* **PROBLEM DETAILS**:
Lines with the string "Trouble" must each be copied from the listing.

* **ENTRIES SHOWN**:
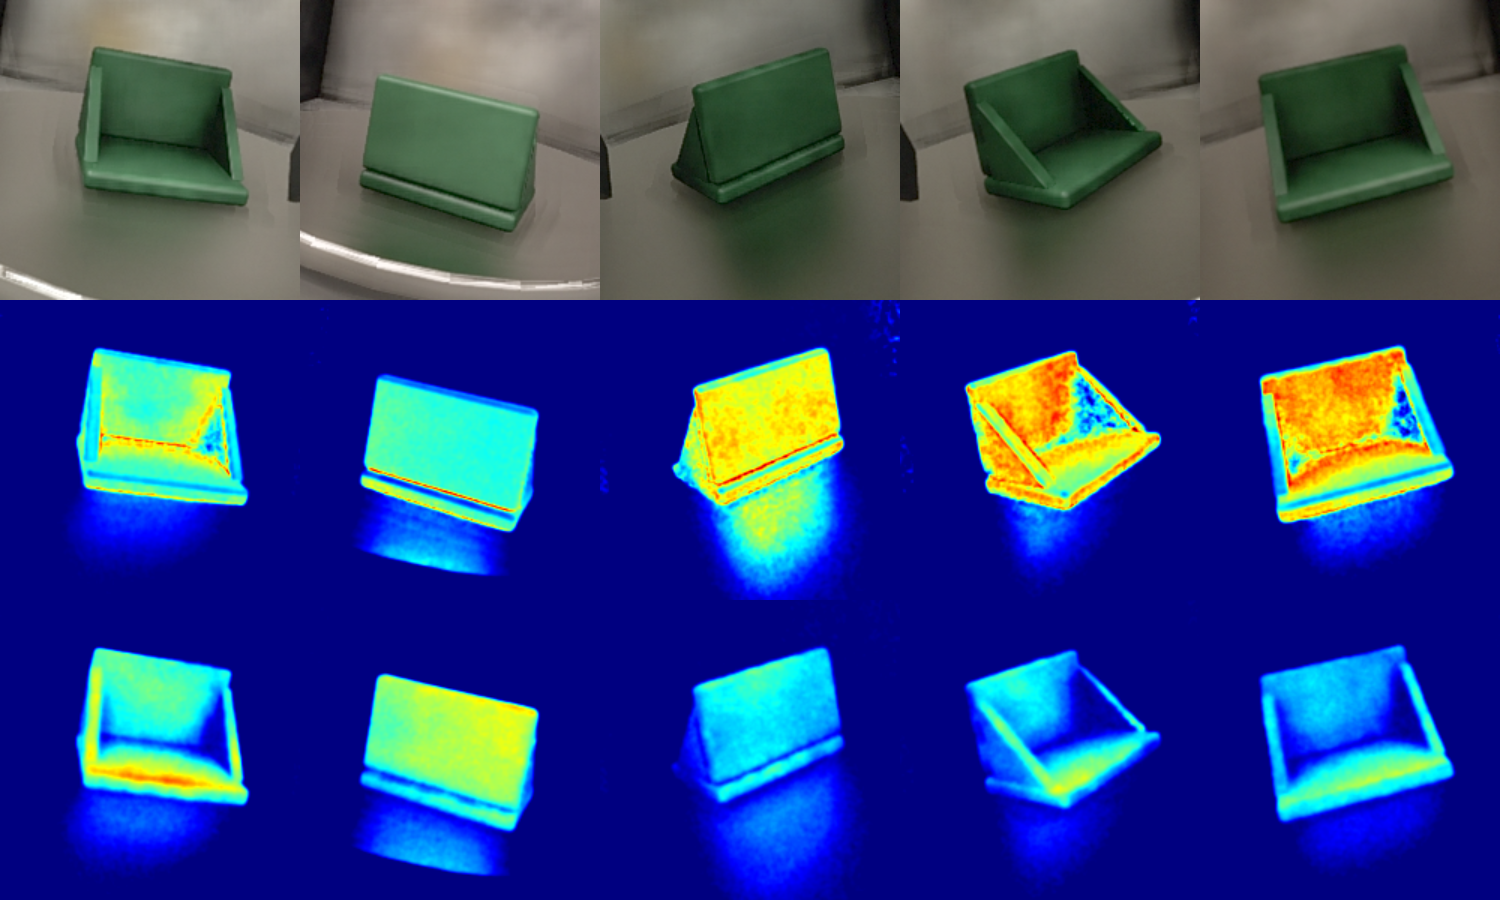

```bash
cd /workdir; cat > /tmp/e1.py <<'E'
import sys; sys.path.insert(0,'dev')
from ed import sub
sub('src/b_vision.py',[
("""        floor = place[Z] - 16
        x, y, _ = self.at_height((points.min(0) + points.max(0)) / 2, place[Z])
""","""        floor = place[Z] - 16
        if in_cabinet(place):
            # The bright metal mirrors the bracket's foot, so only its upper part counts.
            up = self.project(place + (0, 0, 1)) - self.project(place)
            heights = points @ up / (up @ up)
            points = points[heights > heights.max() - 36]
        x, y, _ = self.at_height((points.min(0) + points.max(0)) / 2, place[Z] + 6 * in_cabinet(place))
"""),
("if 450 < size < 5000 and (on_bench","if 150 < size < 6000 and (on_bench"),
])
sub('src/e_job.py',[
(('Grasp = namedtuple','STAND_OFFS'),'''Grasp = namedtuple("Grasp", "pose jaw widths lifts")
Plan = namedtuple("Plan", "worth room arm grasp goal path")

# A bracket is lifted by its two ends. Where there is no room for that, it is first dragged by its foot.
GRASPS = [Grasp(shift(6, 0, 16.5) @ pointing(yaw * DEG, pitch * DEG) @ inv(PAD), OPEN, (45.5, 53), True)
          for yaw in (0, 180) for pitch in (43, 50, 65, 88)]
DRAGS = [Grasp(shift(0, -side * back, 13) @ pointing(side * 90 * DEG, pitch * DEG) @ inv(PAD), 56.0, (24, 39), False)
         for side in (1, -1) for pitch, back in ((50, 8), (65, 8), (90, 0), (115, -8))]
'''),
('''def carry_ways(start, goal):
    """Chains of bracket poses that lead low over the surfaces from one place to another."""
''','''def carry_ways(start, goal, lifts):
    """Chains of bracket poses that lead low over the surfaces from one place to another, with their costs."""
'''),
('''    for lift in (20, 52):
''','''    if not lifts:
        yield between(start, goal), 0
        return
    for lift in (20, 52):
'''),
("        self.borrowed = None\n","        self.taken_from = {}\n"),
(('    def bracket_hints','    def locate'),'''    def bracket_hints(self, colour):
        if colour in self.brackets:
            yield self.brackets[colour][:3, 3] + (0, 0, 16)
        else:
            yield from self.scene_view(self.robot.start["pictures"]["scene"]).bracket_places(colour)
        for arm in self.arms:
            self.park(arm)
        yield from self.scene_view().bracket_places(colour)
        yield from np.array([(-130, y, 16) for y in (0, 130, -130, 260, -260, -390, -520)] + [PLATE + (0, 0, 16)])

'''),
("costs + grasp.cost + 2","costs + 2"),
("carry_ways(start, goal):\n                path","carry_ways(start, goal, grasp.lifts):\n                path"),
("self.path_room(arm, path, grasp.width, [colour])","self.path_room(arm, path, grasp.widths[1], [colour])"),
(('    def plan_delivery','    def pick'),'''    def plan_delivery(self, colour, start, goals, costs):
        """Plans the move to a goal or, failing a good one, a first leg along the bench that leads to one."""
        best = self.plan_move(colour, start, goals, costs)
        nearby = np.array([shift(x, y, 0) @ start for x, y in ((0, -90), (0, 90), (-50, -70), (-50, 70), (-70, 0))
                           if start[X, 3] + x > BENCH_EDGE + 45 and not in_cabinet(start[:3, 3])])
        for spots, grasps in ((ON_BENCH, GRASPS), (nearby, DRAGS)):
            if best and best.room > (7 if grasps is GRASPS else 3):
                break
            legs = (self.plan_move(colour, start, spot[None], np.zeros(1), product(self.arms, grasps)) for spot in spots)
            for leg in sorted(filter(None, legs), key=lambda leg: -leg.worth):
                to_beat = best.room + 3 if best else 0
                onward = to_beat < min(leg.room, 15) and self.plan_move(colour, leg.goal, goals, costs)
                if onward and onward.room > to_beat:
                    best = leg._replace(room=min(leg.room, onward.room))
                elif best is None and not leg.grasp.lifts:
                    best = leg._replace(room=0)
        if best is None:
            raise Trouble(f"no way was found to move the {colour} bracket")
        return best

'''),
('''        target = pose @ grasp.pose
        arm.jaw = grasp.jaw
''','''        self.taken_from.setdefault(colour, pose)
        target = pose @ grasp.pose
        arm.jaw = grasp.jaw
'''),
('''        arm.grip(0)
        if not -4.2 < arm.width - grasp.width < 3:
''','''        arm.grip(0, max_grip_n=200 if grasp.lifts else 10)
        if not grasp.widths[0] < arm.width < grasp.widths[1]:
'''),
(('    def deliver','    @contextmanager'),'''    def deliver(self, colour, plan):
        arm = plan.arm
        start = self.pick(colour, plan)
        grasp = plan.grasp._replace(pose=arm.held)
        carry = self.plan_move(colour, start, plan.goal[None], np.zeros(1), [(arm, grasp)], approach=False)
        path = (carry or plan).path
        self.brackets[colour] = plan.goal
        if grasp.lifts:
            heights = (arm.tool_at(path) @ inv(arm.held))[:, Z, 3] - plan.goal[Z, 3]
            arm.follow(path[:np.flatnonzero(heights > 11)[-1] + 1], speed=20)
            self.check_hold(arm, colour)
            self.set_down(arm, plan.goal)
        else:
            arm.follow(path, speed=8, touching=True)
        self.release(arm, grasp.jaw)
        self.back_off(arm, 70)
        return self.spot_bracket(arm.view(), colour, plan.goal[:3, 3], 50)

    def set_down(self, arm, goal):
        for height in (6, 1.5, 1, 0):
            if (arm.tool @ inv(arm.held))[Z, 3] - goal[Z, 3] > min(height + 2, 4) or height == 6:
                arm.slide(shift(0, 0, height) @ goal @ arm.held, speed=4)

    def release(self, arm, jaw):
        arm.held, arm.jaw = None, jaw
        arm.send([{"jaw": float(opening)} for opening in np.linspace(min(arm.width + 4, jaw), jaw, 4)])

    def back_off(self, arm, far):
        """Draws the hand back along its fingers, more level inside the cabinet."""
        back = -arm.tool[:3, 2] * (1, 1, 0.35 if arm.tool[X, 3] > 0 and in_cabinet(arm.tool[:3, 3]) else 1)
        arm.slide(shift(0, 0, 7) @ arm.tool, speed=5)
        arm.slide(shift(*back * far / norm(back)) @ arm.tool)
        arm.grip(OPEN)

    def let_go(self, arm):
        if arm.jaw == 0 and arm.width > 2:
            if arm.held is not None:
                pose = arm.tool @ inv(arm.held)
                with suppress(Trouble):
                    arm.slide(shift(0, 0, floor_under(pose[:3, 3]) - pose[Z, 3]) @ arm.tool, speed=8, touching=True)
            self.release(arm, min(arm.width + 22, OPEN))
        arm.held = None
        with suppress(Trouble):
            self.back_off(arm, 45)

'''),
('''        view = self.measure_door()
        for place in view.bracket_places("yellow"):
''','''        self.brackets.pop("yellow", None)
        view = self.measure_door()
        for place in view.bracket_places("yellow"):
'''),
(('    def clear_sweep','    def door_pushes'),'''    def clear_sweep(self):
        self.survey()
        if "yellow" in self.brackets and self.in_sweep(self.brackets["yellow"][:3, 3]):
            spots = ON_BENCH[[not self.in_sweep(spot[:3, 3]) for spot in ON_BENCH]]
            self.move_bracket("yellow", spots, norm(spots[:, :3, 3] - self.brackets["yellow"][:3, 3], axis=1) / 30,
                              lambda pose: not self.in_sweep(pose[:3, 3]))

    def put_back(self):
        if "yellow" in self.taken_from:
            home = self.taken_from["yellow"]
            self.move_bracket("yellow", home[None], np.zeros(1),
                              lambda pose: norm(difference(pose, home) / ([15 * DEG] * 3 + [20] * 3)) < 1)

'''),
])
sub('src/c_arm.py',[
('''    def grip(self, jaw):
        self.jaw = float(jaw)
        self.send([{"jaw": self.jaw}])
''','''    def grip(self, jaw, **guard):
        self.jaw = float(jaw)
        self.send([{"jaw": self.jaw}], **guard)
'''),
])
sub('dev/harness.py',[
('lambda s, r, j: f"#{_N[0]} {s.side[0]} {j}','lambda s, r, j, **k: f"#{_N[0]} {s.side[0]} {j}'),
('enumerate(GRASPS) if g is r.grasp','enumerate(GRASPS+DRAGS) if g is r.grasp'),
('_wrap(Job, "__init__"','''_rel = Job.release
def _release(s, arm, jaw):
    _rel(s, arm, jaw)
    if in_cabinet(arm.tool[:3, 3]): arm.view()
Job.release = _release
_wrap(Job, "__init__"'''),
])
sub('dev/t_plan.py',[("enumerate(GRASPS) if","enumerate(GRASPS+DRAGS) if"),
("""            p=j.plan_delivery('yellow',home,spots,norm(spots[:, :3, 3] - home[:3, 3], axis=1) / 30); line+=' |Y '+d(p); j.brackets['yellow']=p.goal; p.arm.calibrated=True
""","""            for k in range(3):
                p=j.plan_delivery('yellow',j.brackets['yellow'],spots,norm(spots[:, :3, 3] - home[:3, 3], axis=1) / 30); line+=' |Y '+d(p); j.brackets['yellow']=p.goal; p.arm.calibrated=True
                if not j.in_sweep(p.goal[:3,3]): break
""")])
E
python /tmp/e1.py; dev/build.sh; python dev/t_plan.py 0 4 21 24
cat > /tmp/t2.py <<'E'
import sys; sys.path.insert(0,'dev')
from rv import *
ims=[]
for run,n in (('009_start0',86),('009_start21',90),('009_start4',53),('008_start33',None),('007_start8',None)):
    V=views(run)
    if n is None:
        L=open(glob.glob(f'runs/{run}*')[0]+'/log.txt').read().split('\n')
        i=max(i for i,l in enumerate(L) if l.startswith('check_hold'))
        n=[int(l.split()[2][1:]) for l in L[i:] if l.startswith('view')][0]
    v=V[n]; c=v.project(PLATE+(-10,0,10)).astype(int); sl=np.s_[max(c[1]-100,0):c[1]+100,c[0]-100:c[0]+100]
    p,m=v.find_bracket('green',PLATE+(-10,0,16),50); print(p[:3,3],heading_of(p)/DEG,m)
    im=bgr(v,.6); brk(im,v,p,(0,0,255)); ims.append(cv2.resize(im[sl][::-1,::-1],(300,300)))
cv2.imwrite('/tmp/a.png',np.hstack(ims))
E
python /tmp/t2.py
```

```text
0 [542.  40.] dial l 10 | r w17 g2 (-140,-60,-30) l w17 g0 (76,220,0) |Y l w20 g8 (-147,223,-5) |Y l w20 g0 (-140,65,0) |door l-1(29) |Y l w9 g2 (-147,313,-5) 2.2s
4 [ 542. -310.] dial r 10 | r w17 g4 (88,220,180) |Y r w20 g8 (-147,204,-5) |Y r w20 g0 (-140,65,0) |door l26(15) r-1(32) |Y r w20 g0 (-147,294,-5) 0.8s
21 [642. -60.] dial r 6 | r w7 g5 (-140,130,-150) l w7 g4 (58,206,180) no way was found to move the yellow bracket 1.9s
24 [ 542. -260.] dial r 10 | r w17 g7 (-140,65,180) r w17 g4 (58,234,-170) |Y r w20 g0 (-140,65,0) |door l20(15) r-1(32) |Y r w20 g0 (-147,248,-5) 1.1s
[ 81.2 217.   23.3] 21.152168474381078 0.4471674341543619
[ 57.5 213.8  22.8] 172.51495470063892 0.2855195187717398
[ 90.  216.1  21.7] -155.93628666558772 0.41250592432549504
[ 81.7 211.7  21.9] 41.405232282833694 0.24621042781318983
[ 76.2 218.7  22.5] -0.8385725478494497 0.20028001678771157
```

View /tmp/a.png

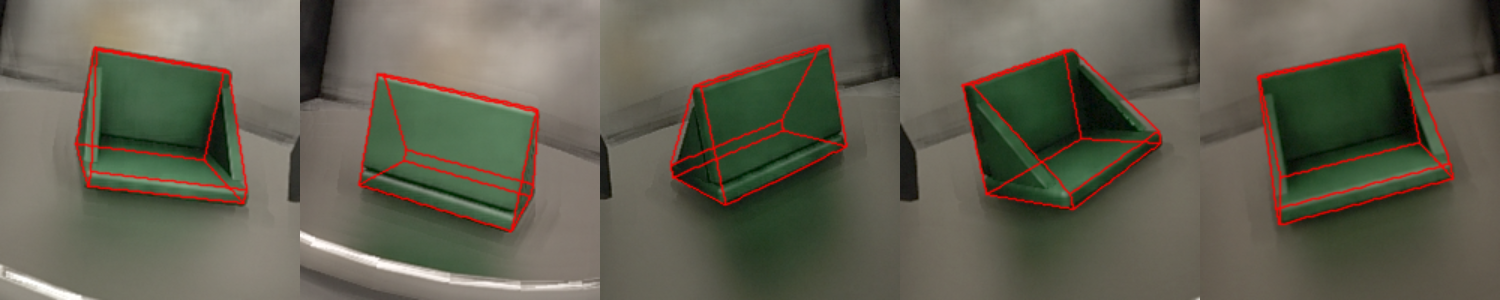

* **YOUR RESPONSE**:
            raise Trouble(f"no way was found to move the {colour} bracket")
                with suppress(Trouble):
        with suppress(Trouble):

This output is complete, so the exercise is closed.